Understanding and Overcoming the Early Adaptive Resistance to EGFR Tyrosine-kinase Inhibitors in Lung Cancer Patients

Sponsor

University Hospital, Toulouse

Enrollment

80 participants

Start Date

Mar 26, 2021

Study Type

INTERVENTIONAL

Conditions

Lung Cancer, Nonsmall Cell

Summary

Epidermal growth factor receptor-tyrosine kinase inhibitors (EGFR-TKI) are effective therapies for advanced lung cancer patients bearing EGFR-activating mutations, but are not curative due to the invariable apparition of resistances. The investigator team have identified a new phenotype related to drug tolerance after EGFR-TKI treatment that shares several characteristics of a known process of Therapy-Induced Senescence (TIS), which could be a major event of drug tolerance in patients. Using cutting-edge technologies, patient-derived xenografts (PDX) and circulating tumor cells (CTC), the investigator team will perform an exhaustive characterization of the phenotypic and molecular changes associated with this drug-tolerant state in patients. Their results should lead to new therapeutic approaches to eliminate the reservoir of drug-tolerant cells and to prevent emergence of resistance mutations responsible for the relapse of patients.

Eligibility

Min Age: 18 Years

Inclusion Criteria4

Patient with non operable and / or metastatic non-small cell lung cancer documented histologically.
Pathological diagnosis of NSCLC carrying an EGFR activating mutation associated with sensitivity to the tyrosine kinase inhibitors (TKI) (exons 18, 19 and 21).
Sufficient tissue sample quantity and quality for translational research
Naïve TKI-treated EGFR patient who can receive first-line treatment with Osimertinib or second-line after chemotherapy

Exclusion Criteria6

Any patient with an exon 20 EGFR mutation.
Any disease or pathology that recommend not to perform blood samples collection
Any psychological, family, geographical or social condition that could potentially, according to the investigator's judgment, prevent the collection of informed consent or interfere with compliance with the study protocol
Patient with a resistance mutation of EGFR
Patient under State Medical Assistance
Patient deprived of liberty on administrative or judicial decision, or patient under guardianship, curatorship or safeguard of justice

Interventions

OTHERBlood samples

Each participant will be followed-up regularly as part of the usual practice for imaging and medical consultations.
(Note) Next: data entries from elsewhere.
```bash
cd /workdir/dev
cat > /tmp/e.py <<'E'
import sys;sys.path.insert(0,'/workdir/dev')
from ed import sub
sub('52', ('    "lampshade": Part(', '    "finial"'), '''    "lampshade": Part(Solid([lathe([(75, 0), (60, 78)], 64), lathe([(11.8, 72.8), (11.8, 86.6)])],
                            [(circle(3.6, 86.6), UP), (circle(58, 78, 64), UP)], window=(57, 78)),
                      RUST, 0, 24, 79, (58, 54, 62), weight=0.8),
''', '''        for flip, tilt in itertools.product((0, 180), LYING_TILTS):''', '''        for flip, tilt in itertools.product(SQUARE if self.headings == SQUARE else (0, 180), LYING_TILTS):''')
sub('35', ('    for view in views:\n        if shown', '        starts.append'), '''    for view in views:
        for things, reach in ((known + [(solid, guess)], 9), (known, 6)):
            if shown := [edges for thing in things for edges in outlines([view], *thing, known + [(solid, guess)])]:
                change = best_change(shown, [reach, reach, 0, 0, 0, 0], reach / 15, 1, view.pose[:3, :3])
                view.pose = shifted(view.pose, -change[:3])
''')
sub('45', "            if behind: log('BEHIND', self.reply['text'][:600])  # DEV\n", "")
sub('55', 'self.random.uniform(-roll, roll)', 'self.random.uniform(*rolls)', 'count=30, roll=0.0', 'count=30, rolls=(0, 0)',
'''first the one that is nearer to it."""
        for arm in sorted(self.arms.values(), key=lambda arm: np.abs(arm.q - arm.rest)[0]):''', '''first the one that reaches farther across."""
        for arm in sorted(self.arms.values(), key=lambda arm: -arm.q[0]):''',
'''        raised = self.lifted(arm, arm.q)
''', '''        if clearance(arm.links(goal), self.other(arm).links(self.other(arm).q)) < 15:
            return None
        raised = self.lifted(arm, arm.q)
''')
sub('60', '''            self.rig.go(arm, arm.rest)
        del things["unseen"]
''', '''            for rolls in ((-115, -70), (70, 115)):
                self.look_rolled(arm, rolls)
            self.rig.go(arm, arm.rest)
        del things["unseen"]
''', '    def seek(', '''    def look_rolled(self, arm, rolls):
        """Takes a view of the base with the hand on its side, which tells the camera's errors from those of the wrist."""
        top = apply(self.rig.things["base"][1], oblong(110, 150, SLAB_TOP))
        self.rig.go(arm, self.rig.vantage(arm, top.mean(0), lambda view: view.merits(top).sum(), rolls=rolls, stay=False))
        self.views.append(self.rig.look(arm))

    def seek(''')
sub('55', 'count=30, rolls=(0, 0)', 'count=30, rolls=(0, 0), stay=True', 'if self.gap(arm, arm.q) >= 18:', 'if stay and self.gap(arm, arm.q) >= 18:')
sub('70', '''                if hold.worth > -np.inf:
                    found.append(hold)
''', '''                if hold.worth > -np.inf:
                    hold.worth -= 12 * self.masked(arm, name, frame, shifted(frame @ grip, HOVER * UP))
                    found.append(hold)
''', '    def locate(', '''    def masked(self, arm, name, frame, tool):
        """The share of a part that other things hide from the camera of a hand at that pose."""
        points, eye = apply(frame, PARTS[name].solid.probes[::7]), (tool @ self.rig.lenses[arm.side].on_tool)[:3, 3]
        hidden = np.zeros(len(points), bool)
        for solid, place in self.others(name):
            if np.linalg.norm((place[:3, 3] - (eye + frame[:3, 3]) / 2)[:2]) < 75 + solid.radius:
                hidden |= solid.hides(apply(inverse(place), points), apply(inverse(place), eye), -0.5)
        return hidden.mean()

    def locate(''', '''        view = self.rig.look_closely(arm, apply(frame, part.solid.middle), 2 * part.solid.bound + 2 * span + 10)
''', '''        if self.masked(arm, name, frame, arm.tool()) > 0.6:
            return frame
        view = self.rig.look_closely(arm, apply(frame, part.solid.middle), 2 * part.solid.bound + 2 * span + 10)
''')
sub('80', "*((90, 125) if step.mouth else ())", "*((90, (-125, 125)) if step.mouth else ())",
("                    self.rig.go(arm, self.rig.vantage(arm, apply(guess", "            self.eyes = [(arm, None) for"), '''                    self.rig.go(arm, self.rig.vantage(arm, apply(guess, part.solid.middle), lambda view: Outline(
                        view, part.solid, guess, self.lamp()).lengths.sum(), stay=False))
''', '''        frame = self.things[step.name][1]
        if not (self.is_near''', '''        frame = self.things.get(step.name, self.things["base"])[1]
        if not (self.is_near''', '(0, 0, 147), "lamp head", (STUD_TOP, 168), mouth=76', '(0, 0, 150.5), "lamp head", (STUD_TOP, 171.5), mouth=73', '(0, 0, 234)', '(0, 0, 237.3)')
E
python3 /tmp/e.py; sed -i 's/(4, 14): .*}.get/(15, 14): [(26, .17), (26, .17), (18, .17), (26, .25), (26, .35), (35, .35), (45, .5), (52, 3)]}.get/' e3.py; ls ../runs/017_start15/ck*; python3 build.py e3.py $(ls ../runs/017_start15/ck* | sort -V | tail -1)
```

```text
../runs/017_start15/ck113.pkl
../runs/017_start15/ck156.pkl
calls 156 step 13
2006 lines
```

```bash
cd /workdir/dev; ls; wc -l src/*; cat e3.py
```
During their visits, from inclusion (T0) to the end of study participation (T progression), each patient will have a blood sampling specifically for the research to analyze tumor DNA and circulating tumor cells: T0, T1month, T3 months, Tn months, T DNA C+, T progression. This research does not include any other act or intervention specifically required for its purposes.